Pursuit, a tale of impassioned romance written in the shadow of Romeo and Juliet, is woven into a tumultuous era when man's inhumanity to man was consumed by greed and cold-hearted indifference. It was a time that bore witness to the "Atlantic slave trade" when millions of black Africans were kidnapped or sold and then packed like sardines in the hold of a ship to be carried in chains across the "Middle Passage" to become beasts of burden.
Set in nineteenth century Guiana, a British colony in South America where sugar and coffee plantations flourished, Pursuit's backdrop is a frozen moment in time when a planter, deprived of a conscience, employed a whip and deprivation to control his human chattels. Rising from the ashes of a slave rebellion was the memory of a man who would grow in stature to become a national and international symbol of the perniciousness of human subjugation-a slave named Quamina. Thus, Pursuit, in part, is a tribute to his unsung legacy.
Frederick and Bethel had two differing complexions. He was white and free, while she was black and enslaved. Fate toyed with their lives, although it knew that they were always meant to be together. But providence can be both generous and fickle in its disposition. Would Bethel and Frederick be lovers removed from harm's way? Or, would they be Shakespeare's star-crossed lovers, forbidden to be together until united by death?
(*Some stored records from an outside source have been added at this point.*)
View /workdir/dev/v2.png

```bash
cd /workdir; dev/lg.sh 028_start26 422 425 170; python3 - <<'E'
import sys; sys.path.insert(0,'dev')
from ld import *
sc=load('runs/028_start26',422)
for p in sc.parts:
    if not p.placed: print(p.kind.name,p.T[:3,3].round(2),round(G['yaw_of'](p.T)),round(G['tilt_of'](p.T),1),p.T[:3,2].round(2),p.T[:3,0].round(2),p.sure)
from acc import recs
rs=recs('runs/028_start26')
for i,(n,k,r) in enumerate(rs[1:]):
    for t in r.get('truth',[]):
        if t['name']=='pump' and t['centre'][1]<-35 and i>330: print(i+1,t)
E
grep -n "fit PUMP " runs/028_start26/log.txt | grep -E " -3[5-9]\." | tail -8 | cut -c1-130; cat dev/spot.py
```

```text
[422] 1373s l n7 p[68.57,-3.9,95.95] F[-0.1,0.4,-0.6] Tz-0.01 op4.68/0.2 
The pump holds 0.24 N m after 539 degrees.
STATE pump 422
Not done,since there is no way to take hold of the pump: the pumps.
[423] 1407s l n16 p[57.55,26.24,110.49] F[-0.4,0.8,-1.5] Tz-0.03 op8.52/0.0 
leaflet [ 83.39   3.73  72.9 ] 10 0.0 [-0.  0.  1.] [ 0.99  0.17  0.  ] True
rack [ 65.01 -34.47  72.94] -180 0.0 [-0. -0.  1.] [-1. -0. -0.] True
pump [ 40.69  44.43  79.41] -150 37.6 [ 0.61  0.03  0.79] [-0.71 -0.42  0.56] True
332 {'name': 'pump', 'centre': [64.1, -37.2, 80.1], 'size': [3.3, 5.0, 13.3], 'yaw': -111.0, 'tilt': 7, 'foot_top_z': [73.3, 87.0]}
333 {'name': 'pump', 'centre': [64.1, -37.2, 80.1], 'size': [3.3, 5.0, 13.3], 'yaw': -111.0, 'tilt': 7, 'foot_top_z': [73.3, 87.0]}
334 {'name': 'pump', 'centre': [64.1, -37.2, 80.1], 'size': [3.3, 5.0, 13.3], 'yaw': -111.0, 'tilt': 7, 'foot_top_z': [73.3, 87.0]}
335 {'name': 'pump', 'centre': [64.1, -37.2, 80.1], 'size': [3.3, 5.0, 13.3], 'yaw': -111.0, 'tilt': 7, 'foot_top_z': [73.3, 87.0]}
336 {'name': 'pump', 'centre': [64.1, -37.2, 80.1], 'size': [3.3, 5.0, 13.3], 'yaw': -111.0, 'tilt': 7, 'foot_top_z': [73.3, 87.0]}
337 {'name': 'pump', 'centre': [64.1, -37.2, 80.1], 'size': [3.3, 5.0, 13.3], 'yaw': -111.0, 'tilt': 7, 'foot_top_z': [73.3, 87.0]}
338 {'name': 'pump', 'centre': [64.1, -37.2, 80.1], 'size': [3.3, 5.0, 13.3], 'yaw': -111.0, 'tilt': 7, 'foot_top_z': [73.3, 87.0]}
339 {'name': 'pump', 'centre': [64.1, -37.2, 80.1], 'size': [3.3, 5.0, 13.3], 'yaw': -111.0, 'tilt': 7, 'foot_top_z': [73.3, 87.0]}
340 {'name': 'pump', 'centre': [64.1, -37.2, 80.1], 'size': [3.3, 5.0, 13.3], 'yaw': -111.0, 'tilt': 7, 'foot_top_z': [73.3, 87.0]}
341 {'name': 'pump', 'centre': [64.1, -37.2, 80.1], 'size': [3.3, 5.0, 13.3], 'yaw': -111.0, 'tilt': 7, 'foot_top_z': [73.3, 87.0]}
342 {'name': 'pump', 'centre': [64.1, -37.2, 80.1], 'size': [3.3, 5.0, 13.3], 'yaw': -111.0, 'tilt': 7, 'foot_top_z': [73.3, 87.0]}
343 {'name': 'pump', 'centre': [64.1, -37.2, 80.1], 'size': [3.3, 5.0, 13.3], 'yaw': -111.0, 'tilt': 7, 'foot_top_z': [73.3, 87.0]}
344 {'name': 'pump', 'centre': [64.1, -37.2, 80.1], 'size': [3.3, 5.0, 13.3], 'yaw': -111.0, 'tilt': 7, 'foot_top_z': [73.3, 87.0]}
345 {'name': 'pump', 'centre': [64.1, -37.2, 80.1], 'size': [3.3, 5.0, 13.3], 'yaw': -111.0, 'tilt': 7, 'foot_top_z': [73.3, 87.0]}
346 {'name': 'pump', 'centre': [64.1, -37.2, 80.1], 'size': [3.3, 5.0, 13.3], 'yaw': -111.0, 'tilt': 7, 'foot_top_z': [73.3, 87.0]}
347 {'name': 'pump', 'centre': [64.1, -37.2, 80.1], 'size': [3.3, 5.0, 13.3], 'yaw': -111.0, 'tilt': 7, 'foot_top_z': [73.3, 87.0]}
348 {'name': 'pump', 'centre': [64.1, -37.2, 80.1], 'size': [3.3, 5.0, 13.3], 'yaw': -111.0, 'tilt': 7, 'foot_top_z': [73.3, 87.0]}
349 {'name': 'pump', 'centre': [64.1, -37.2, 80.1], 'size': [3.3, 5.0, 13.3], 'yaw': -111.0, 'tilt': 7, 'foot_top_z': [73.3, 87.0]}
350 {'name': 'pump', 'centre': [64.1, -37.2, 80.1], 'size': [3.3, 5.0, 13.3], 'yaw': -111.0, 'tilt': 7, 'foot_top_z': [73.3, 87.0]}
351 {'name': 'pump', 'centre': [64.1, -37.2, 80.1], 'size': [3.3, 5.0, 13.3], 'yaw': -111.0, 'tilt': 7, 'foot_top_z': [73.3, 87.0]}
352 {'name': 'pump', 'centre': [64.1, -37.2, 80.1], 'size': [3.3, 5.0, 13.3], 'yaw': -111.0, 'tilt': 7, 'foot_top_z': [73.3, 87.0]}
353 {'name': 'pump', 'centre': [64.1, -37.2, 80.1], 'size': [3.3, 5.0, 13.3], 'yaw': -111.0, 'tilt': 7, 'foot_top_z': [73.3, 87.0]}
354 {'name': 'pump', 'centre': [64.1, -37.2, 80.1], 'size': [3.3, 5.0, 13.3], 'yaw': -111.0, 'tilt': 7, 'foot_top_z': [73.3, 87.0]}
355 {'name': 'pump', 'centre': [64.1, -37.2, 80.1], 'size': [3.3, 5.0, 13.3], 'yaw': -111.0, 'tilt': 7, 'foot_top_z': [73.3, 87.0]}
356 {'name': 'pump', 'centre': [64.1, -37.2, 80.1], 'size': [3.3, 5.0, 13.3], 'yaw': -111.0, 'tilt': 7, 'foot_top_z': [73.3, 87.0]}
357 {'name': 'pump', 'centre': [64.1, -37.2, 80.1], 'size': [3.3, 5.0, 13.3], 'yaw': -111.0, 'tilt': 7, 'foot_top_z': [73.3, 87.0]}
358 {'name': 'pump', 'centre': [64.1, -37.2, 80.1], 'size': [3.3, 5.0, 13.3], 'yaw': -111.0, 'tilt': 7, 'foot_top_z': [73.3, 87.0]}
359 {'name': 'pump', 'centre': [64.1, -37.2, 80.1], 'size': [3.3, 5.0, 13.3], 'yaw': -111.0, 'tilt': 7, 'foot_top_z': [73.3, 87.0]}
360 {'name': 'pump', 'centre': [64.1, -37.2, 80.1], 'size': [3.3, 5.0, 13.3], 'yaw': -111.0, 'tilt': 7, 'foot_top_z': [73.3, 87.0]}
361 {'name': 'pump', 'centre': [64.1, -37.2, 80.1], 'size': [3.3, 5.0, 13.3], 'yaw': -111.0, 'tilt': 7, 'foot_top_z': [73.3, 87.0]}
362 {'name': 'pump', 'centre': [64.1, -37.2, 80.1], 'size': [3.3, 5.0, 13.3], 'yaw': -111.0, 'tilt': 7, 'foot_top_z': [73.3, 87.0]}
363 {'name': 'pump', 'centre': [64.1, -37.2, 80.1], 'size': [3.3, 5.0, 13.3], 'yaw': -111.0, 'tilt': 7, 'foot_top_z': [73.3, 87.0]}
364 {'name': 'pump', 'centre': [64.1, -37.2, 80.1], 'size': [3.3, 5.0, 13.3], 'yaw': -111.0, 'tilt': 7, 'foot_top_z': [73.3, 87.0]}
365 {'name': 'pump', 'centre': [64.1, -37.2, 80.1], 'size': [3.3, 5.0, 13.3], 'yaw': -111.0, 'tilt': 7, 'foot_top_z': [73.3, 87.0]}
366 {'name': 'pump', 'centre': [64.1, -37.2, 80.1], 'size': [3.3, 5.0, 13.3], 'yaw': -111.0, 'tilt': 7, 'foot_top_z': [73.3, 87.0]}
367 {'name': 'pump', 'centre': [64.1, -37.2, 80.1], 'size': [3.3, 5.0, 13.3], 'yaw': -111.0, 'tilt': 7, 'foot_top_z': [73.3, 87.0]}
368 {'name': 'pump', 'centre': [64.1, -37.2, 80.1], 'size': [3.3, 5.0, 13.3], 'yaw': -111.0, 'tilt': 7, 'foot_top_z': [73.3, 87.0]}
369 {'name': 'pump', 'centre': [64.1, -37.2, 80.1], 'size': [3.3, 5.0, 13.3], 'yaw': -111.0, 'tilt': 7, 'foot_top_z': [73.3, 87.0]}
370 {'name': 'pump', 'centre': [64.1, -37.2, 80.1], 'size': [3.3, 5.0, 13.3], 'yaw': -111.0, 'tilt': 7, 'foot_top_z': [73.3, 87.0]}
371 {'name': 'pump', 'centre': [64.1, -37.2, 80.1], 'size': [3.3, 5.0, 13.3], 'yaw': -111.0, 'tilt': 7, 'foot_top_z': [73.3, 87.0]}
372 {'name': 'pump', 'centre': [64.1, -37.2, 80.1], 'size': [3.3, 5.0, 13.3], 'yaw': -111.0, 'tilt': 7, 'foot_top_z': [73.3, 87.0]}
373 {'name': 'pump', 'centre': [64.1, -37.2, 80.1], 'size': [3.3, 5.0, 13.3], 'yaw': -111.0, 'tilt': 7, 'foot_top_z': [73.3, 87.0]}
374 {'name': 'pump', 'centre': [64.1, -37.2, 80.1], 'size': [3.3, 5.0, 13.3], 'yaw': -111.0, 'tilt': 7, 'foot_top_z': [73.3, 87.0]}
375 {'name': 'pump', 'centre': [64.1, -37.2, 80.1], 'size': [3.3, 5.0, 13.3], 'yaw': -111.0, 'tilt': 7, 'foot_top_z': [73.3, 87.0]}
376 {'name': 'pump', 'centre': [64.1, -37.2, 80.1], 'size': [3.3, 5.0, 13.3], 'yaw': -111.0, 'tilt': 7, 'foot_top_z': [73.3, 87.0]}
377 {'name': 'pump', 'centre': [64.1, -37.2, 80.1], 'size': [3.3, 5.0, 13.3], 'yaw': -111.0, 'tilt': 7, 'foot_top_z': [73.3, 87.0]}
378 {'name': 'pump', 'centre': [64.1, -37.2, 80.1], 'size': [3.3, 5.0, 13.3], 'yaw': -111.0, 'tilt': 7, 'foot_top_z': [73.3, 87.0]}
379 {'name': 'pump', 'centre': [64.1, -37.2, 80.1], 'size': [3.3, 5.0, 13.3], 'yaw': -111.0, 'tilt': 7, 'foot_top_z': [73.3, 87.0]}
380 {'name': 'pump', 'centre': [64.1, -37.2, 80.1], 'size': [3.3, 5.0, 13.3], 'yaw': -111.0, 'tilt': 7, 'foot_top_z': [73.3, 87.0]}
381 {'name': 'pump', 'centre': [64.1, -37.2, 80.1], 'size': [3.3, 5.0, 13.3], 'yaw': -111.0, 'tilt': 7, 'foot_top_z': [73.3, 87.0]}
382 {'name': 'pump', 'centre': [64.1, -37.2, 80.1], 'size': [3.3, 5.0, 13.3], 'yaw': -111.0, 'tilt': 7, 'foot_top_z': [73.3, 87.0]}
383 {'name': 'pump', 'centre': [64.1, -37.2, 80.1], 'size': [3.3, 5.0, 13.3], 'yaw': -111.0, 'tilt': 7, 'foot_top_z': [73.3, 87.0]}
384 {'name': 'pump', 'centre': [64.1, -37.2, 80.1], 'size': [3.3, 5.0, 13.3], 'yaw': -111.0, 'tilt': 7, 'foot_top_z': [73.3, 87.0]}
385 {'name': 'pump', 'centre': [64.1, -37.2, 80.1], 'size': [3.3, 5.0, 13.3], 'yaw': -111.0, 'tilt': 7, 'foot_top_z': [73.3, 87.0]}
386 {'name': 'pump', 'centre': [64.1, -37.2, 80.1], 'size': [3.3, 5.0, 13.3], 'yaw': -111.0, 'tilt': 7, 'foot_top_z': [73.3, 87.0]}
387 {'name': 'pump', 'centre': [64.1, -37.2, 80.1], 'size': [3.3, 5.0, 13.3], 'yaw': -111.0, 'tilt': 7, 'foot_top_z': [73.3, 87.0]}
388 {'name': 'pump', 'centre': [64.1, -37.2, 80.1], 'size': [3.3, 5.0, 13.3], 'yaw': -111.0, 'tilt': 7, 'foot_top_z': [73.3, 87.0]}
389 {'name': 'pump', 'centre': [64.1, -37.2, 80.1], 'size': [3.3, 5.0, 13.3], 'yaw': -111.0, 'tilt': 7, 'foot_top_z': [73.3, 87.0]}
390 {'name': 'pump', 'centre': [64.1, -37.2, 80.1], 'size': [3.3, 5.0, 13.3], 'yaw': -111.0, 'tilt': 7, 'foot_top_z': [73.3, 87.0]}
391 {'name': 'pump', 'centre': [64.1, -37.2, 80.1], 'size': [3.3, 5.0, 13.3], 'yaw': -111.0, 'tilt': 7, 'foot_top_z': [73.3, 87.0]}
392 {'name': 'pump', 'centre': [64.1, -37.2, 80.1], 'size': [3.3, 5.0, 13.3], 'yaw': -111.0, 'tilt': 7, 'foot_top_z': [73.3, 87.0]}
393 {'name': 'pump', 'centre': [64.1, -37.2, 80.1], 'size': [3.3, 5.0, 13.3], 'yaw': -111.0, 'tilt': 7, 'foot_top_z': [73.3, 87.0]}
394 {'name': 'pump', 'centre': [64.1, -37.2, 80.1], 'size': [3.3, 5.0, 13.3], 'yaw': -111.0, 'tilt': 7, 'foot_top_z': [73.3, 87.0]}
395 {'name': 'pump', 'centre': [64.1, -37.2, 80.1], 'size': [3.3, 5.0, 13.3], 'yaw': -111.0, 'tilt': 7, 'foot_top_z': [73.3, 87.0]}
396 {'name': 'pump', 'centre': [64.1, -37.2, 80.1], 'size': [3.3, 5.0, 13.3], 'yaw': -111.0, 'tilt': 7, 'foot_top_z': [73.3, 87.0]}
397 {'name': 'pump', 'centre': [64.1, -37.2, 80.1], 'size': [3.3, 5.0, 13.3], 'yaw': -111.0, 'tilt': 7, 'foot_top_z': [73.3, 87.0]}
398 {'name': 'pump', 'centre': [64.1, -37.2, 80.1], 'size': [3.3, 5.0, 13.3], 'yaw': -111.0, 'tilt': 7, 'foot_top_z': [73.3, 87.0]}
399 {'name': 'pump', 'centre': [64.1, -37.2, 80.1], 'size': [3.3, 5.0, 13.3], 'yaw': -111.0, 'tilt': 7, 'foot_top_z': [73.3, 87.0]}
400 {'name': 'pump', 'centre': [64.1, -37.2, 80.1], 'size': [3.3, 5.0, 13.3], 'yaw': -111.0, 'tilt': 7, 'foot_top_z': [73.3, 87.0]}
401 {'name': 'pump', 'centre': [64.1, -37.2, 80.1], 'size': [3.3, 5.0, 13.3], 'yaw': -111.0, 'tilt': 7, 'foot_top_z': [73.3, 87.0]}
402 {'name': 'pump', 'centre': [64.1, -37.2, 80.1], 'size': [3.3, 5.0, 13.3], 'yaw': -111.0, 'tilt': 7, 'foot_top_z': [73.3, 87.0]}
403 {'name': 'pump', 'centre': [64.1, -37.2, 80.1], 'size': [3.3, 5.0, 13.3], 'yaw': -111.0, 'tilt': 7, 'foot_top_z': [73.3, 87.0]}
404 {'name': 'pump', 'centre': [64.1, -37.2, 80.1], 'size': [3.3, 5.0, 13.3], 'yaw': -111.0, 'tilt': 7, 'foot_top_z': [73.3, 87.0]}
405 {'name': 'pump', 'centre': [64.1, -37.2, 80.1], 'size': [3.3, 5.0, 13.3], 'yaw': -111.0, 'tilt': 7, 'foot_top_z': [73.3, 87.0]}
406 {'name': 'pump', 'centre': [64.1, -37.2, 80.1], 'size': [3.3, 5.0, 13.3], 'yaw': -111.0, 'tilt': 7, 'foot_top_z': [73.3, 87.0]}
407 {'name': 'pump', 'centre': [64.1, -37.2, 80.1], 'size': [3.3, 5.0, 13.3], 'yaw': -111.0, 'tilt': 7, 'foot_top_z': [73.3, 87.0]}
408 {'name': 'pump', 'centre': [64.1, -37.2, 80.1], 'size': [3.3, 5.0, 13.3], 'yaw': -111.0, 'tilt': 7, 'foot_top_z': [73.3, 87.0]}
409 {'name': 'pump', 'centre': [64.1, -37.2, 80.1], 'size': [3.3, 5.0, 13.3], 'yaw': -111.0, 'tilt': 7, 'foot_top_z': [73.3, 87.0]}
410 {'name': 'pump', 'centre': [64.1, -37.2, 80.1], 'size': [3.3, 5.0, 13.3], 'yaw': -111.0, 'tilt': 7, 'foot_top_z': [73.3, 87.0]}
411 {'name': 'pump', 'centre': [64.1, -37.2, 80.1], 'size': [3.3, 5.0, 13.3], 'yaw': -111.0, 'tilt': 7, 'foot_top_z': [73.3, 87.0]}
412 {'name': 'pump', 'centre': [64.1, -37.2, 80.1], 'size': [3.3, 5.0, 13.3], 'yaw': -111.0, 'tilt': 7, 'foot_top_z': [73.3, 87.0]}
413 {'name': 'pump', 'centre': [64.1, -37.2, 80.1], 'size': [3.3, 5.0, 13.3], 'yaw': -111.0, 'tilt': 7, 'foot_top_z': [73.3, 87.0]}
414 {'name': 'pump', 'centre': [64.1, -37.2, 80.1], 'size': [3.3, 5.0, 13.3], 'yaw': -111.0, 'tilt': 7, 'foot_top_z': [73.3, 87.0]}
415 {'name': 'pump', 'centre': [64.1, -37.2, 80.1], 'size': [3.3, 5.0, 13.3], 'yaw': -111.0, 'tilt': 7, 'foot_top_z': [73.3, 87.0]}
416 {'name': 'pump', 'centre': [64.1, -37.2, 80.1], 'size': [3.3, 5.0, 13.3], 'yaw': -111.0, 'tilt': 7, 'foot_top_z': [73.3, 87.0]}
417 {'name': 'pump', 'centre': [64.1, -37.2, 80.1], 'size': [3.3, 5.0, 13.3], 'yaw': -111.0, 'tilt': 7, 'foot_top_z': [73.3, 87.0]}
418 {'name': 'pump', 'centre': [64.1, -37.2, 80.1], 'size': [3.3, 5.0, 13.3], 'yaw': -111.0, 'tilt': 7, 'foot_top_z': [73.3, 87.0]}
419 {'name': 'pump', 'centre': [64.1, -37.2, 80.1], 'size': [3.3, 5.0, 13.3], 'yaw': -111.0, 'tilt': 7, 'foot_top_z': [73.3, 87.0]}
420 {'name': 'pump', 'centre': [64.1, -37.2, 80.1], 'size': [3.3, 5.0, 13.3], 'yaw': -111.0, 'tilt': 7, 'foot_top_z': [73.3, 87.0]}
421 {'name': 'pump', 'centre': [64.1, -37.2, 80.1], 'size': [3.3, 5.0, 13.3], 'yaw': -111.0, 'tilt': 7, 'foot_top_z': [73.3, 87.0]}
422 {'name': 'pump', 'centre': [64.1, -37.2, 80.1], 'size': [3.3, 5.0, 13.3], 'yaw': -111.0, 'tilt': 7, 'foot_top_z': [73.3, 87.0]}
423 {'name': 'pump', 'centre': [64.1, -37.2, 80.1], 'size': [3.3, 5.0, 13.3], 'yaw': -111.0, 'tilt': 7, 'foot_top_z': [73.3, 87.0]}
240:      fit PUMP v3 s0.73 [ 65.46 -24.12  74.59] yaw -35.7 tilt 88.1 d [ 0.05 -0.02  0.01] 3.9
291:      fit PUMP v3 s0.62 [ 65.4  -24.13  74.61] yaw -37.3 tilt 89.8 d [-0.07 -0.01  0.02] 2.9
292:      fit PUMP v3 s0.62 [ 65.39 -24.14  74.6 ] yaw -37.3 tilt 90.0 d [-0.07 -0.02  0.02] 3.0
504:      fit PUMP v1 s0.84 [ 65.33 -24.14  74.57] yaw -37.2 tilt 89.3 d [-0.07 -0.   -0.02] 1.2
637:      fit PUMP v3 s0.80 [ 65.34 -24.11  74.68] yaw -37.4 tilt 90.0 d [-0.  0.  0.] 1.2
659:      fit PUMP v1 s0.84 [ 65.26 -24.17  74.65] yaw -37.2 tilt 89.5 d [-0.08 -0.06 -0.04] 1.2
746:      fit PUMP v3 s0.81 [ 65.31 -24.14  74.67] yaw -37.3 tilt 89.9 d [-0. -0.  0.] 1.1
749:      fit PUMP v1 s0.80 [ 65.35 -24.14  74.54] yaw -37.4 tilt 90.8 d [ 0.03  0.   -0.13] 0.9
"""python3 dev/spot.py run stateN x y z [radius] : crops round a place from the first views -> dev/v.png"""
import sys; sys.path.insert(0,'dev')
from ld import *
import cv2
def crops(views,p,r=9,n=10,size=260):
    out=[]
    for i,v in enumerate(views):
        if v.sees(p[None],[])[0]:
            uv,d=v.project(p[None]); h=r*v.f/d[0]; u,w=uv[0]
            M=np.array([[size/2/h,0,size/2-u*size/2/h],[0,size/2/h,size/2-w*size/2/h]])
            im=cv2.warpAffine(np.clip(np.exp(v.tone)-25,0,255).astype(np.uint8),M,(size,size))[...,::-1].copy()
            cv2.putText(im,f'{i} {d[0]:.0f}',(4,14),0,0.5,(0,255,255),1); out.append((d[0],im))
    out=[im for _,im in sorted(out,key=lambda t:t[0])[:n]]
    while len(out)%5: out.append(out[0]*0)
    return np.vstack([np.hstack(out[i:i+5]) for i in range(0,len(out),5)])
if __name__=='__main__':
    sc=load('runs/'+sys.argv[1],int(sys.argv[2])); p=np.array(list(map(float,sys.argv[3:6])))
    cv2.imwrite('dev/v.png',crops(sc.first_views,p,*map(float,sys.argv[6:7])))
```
BRETT STEPHAN BASS is an attorney-at-law who began his professional career specializing in corporate litigation and appellate work. Leaving an active legal practice to become a business entrepreneur, he retired at age 50 to study science, art, literature, religion, and philosophy, to travel the world with his wife, Rosalind, to hone his skills as a photographer, and to write extensively about a variety of life experiences.
He and his wife reside just outside of New York City.